In late April, Corinthian Colleges, administrator of the Everest College, WyoTech and Heald College campuses, abruptly closed its California sites, leaving more than 10,000 students out in the cold.
As described by Chris Kirkham, most of the students engaged in Corinthian’s vocational classes find themselves with no clear path to training completion. The federal government will lose at least millions of dollars of government-insured education grants.
A narrative quickly formed in the media that placed the blame for the Corinthian debacle on greed and weak government regulation. Corinthian, it was said, was allowed to get away with predatory marketing to low income students, benefiting from the federal government’s disinterest in the high student default rates. No surprise, an op-ed by a senior official at the New America Foundation took a partisan angle blaming George Bush, and the Bush Administration policies of deregulation.
In fact, weak regulation did play a role; though the failure was at least as great in the Obama Department of Education as the Bush Department. Both were co-opted for years by the industry lobbyists. The only heroes in the Corinthian debacle have been the attorneys at the California Attorney General’s office who refused to turn a blind eye to Corinthian’s faux education schemes.

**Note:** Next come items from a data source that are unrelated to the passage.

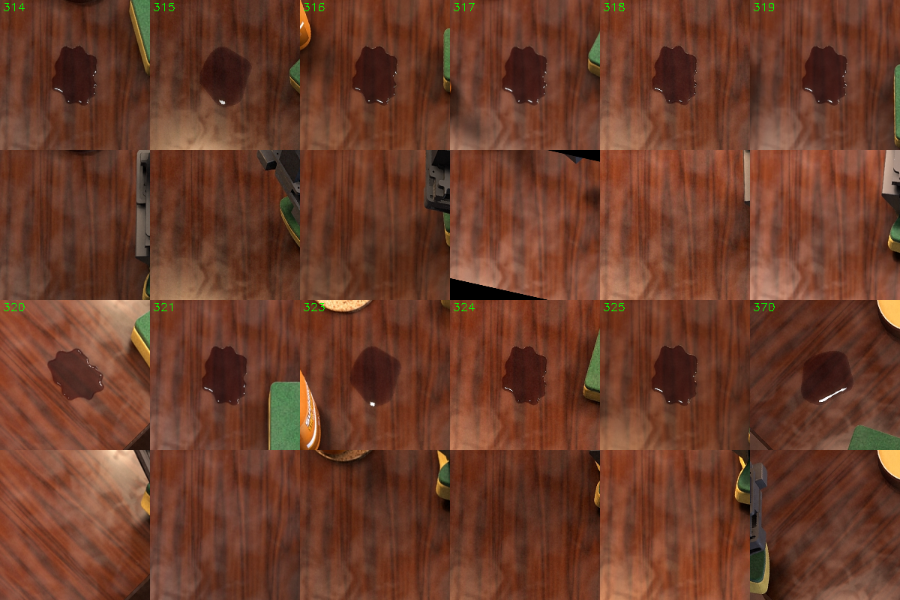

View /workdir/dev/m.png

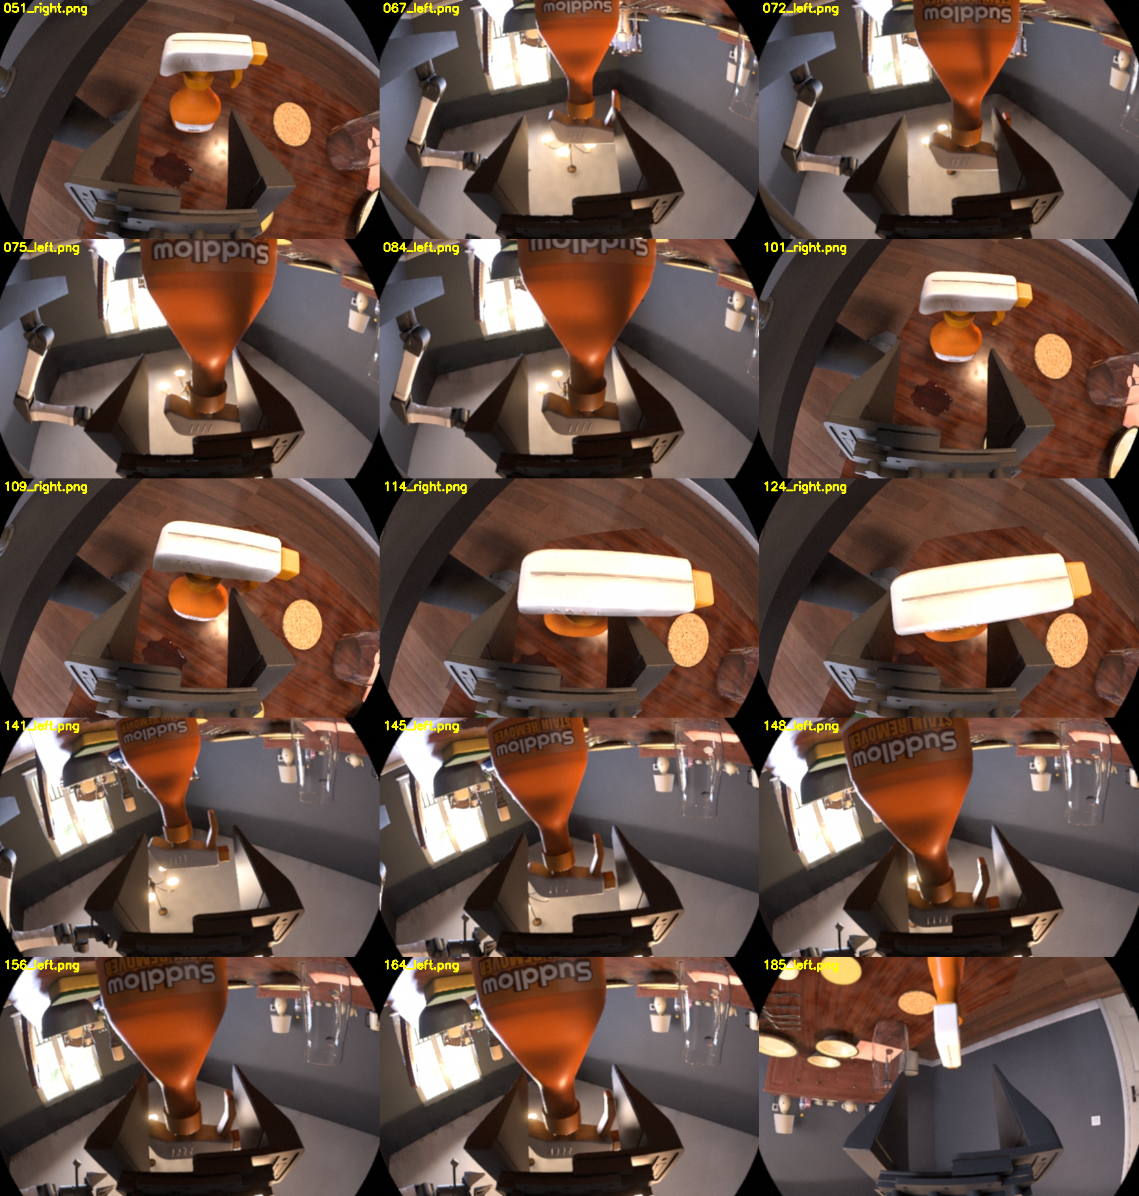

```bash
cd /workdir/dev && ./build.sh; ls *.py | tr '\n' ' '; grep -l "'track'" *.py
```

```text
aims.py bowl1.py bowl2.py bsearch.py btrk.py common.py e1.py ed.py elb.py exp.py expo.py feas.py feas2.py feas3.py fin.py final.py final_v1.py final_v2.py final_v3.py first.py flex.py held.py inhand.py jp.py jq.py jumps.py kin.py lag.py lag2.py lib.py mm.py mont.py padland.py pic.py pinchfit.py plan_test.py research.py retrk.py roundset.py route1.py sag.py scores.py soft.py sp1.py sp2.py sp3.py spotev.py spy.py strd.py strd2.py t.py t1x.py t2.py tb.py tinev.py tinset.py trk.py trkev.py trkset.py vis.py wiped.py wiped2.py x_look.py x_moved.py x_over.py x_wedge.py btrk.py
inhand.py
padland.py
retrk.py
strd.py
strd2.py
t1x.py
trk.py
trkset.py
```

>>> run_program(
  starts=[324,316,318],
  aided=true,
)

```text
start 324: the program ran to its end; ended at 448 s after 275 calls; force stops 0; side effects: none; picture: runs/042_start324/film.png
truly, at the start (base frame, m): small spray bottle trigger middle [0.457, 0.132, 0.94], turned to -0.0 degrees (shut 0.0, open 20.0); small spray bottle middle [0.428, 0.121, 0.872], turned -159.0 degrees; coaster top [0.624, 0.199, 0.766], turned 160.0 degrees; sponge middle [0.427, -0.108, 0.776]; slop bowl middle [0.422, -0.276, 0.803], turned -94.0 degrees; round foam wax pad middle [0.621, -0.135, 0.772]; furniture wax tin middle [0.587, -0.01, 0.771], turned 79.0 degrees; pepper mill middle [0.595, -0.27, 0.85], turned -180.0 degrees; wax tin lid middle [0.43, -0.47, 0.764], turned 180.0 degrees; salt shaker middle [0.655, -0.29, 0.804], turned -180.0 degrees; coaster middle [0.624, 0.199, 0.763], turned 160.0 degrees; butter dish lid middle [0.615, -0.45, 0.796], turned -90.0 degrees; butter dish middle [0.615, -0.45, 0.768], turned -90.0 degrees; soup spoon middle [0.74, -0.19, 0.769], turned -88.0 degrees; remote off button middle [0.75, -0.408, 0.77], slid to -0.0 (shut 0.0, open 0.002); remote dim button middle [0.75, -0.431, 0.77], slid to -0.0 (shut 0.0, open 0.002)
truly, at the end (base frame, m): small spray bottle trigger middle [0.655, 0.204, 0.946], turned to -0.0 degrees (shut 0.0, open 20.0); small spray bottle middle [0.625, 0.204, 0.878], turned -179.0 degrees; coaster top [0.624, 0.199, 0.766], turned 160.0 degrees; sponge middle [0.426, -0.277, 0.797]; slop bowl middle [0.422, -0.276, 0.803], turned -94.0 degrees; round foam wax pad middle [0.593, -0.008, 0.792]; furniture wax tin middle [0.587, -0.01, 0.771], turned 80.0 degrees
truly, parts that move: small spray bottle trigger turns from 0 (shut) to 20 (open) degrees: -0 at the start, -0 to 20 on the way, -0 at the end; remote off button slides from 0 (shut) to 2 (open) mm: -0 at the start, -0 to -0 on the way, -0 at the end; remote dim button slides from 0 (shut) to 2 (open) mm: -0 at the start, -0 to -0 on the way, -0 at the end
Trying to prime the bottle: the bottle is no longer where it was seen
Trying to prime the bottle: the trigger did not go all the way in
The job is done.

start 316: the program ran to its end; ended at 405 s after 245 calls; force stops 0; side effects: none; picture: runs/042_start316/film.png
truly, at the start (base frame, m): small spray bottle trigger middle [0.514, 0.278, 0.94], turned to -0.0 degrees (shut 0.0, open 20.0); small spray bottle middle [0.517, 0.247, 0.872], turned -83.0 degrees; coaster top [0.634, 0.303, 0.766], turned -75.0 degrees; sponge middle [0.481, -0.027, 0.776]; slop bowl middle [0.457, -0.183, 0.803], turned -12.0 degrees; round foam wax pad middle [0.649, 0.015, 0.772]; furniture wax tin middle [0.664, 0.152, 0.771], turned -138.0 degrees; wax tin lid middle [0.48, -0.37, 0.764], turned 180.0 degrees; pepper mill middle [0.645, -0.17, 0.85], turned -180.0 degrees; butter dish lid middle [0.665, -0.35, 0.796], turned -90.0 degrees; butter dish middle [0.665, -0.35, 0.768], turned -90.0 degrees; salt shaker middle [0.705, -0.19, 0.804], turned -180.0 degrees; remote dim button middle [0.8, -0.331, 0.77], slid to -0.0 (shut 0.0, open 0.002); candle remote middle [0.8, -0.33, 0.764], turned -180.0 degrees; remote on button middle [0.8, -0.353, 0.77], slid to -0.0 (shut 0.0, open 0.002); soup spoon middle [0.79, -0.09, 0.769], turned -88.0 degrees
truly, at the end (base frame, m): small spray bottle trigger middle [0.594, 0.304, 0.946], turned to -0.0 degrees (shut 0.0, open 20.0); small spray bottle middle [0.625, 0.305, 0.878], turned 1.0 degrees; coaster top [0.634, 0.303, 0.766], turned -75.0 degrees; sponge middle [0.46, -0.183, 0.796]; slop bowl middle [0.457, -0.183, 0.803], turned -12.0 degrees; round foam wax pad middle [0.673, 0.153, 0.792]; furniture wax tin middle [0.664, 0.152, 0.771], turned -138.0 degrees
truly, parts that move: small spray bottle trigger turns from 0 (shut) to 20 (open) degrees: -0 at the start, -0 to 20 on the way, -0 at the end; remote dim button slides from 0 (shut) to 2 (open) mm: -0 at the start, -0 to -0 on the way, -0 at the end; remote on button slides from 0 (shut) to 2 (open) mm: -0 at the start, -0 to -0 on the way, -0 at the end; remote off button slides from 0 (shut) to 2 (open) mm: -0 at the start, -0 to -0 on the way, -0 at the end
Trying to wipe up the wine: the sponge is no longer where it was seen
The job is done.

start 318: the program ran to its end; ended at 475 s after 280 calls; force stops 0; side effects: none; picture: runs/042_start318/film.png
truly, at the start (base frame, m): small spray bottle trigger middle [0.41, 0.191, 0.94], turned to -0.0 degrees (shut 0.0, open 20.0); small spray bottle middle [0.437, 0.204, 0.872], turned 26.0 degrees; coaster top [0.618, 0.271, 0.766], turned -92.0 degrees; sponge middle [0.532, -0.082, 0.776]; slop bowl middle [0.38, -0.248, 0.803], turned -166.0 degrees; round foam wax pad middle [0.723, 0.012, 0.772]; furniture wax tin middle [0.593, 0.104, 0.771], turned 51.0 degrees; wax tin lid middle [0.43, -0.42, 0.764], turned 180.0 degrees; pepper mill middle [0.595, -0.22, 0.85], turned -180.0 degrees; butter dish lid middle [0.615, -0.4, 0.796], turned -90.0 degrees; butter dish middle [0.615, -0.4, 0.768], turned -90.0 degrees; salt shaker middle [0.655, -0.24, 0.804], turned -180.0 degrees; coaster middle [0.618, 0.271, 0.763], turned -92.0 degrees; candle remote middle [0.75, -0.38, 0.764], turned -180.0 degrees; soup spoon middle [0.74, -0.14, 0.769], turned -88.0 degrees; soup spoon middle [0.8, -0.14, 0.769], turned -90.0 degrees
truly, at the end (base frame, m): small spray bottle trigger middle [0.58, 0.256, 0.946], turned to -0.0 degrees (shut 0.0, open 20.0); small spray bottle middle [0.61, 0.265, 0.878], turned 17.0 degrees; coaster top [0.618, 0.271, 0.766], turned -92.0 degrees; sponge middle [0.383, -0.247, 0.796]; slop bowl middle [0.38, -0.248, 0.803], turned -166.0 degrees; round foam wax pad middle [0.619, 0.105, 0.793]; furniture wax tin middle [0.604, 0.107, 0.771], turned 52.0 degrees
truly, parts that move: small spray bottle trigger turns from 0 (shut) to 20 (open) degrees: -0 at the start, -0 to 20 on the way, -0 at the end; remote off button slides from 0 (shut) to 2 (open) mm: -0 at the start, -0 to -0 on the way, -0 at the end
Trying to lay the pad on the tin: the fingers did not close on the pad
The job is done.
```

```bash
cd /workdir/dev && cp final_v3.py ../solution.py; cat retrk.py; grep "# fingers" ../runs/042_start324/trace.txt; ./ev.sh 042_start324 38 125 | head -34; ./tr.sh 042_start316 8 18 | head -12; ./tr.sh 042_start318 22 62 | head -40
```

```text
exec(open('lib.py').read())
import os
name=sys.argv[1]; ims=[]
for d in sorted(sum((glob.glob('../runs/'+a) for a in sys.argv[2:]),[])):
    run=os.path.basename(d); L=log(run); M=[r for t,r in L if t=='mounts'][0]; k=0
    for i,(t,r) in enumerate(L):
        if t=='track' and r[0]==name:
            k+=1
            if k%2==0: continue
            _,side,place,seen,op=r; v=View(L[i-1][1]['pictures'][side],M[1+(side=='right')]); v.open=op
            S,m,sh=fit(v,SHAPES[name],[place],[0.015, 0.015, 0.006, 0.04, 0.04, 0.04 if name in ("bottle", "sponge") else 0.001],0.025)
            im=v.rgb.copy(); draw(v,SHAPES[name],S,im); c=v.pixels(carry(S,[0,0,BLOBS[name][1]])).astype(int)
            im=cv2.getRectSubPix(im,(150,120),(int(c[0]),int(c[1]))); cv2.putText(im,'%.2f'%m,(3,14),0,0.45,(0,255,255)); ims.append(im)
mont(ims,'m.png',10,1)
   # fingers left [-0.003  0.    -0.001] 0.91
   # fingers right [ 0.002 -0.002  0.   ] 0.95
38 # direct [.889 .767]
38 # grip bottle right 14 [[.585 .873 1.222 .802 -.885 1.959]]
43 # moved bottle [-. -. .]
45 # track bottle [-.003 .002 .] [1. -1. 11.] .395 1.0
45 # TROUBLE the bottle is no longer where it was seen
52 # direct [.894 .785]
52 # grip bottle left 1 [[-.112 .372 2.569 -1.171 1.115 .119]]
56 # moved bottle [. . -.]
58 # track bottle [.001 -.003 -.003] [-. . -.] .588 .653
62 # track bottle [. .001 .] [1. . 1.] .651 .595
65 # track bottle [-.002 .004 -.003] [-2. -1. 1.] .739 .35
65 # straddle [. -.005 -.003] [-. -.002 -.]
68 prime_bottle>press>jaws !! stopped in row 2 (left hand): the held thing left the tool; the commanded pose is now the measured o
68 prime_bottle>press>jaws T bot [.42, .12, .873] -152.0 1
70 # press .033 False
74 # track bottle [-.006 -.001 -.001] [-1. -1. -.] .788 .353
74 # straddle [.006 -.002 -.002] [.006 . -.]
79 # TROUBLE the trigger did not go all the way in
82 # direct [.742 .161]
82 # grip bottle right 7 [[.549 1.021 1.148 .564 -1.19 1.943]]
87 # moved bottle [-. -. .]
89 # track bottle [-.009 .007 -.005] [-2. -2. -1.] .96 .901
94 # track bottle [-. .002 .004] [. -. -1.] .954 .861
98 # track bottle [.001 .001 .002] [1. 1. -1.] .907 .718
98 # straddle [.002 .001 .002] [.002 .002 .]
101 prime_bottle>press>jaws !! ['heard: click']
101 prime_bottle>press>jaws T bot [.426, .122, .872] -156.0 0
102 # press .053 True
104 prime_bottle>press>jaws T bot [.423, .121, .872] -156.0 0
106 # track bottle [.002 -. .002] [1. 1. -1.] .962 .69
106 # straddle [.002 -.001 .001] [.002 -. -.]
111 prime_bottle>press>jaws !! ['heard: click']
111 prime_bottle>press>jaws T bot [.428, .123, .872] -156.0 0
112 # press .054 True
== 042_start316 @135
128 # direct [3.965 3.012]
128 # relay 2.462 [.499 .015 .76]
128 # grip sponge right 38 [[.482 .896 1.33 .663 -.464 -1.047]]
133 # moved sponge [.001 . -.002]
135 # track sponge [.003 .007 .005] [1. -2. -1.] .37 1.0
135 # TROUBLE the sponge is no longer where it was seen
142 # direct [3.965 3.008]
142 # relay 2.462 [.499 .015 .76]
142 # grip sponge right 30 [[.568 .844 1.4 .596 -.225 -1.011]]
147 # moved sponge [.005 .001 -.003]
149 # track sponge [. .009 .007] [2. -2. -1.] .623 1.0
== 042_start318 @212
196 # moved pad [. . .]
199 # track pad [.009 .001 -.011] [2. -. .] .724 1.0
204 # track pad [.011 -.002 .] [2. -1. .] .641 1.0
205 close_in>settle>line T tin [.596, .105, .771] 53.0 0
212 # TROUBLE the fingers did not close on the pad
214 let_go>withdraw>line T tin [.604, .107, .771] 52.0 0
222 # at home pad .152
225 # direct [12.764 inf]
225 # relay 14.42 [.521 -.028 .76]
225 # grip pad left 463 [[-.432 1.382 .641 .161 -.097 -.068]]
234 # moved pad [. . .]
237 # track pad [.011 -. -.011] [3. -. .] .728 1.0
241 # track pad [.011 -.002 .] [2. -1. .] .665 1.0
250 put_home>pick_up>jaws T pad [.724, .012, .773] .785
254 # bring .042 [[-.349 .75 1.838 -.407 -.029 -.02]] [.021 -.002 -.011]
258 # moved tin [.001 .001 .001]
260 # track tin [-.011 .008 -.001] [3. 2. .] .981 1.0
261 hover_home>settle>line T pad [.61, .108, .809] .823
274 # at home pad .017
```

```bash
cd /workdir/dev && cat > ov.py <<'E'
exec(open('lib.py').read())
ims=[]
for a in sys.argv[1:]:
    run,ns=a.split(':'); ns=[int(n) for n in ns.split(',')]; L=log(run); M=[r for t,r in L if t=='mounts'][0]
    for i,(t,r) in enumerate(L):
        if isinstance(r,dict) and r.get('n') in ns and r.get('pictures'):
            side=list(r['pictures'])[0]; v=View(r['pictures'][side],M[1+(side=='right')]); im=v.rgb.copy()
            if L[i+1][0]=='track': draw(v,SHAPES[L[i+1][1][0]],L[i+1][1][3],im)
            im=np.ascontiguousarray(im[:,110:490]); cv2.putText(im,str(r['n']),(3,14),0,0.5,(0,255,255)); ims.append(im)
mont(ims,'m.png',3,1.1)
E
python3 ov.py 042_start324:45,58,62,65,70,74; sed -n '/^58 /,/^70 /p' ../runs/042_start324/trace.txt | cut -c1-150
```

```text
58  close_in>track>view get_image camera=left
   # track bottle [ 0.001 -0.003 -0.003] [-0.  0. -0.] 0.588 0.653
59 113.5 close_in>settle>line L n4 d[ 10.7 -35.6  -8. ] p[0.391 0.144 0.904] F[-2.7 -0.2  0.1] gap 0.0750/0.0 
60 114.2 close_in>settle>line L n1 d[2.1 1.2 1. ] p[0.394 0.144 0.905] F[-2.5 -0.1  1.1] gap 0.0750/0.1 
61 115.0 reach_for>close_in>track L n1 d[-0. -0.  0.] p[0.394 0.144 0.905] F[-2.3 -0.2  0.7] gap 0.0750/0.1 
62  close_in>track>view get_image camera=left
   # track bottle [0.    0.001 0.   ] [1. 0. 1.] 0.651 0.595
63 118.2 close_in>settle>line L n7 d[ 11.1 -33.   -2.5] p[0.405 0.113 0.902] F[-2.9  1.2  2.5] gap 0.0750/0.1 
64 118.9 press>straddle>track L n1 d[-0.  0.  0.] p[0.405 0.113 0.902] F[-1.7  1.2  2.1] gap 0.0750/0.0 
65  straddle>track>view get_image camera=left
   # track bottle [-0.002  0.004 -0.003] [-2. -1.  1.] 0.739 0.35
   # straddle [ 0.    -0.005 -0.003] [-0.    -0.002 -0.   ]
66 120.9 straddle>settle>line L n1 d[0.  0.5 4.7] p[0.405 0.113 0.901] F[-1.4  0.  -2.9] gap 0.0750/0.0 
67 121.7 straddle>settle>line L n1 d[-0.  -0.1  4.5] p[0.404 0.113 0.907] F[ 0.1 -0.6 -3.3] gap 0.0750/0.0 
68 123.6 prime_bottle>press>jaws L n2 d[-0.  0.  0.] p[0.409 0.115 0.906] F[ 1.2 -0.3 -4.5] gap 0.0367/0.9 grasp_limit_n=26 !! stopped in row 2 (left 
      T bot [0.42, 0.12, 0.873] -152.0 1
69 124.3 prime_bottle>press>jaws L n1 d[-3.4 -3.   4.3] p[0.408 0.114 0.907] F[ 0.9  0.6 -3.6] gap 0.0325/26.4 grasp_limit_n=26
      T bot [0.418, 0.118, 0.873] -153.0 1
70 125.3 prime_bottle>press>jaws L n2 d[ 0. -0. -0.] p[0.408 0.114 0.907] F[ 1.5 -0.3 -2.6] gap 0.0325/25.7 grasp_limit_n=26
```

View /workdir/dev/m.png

But the true meaning of Corinthian Colleges goes beyond the lax government regulation. Corinthian Colleges existed at root because it responded to an educational demand that the public higher education system in California did not, and still does not. It provided career technical education to students through the still-conventional career technical programs at California community colleges.
Heald Colleges, for example, was able to offer degree and certificate programs in medical billing, dental assistant, pharmacy technician, network administrator that students could enter at flexible times, that pivoted with the changing labor markets, that were clearly taught to industry demand.
The 112 California community college campuses differ widely in the quality of their career technical education. But most still move slowly, have waiting lists for classes, do not have much flexibility on when students can enroll, are not able to provide much individual attention.
Greg Enholm is an elected trustee with the Contra Costa College District and a strong proponent of Career Technical Education (CTE). On his own, he is experimenting with different funding mechanisms for improving CTE, to tie it better to the Unemployment Insurance system and also perhaps to industry funding. He is well-aware of the strengths that the private for-profit colleges can bring in pivoting quickly to meet both industry and student demand.
In the Corinthian Colleges collapse lie lessons about improving CTE in our community colleges—though not the lessons being drawn so far.